En definitiva, todo ello supone el triunfo de la libertad frente a las convenciones, del sentido común frente a las modas absurdas, de la espontaneidad frente a la represión, de los sentimientos, el contacto físico, el color, el sudor y el olor frente a la frigidez, la trivialidad y la cursilería. En la escena final, la protagonista sonríe ante los piropos de unos albañiles a pie de obra: el triunfo de lo natural y la derrota de lo políticamente correcto. El portero, un cotilla que invoca el Estatut para obligar a hablar en catalán, simboliza las constantes interferencias del poder político en el ámbito privado.

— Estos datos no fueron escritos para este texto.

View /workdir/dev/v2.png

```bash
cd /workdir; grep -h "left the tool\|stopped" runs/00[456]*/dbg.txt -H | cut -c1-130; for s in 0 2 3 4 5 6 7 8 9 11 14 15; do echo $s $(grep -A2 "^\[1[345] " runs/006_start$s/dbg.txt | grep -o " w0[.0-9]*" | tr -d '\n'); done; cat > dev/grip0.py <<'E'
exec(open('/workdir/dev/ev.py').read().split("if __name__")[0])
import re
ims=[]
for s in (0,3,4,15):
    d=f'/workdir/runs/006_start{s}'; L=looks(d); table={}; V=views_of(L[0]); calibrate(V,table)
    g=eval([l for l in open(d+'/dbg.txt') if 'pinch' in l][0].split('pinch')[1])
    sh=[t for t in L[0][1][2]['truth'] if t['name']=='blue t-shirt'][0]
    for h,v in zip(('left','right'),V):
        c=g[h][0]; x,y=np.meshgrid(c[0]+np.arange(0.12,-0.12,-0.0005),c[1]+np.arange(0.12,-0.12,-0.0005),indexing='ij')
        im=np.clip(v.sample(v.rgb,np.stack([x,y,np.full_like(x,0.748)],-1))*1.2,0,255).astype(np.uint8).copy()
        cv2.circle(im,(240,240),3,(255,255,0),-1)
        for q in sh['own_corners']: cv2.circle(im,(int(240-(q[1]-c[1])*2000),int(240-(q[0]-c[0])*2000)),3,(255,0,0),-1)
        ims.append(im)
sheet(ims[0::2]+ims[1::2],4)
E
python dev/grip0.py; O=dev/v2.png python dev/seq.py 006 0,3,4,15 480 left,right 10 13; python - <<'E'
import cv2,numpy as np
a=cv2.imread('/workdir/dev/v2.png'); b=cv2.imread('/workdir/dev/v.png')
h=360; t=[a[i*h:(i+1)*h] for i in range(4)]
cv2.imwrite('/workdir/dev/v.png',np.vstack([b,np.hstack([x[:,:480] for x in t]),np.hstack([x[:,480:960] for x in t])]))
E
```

Por el camino, han quedado ridiculizadas ciertas formas de feminismo, el multiculturalismo a distancia y la solidaridad de boquilla.
Un sutil e interrogativo hilo conductor une la prohibición de hacer publicidad de una sentencia que permite elegir entre dos opciones y el refrescante filme Mejor que nunca: ¿estamos gobernados por psicoterapeutas triviales y por porteros entrometidos?
FRANCESC DE CARRERAS, catedrático de Derecho Constitucional de la UAB.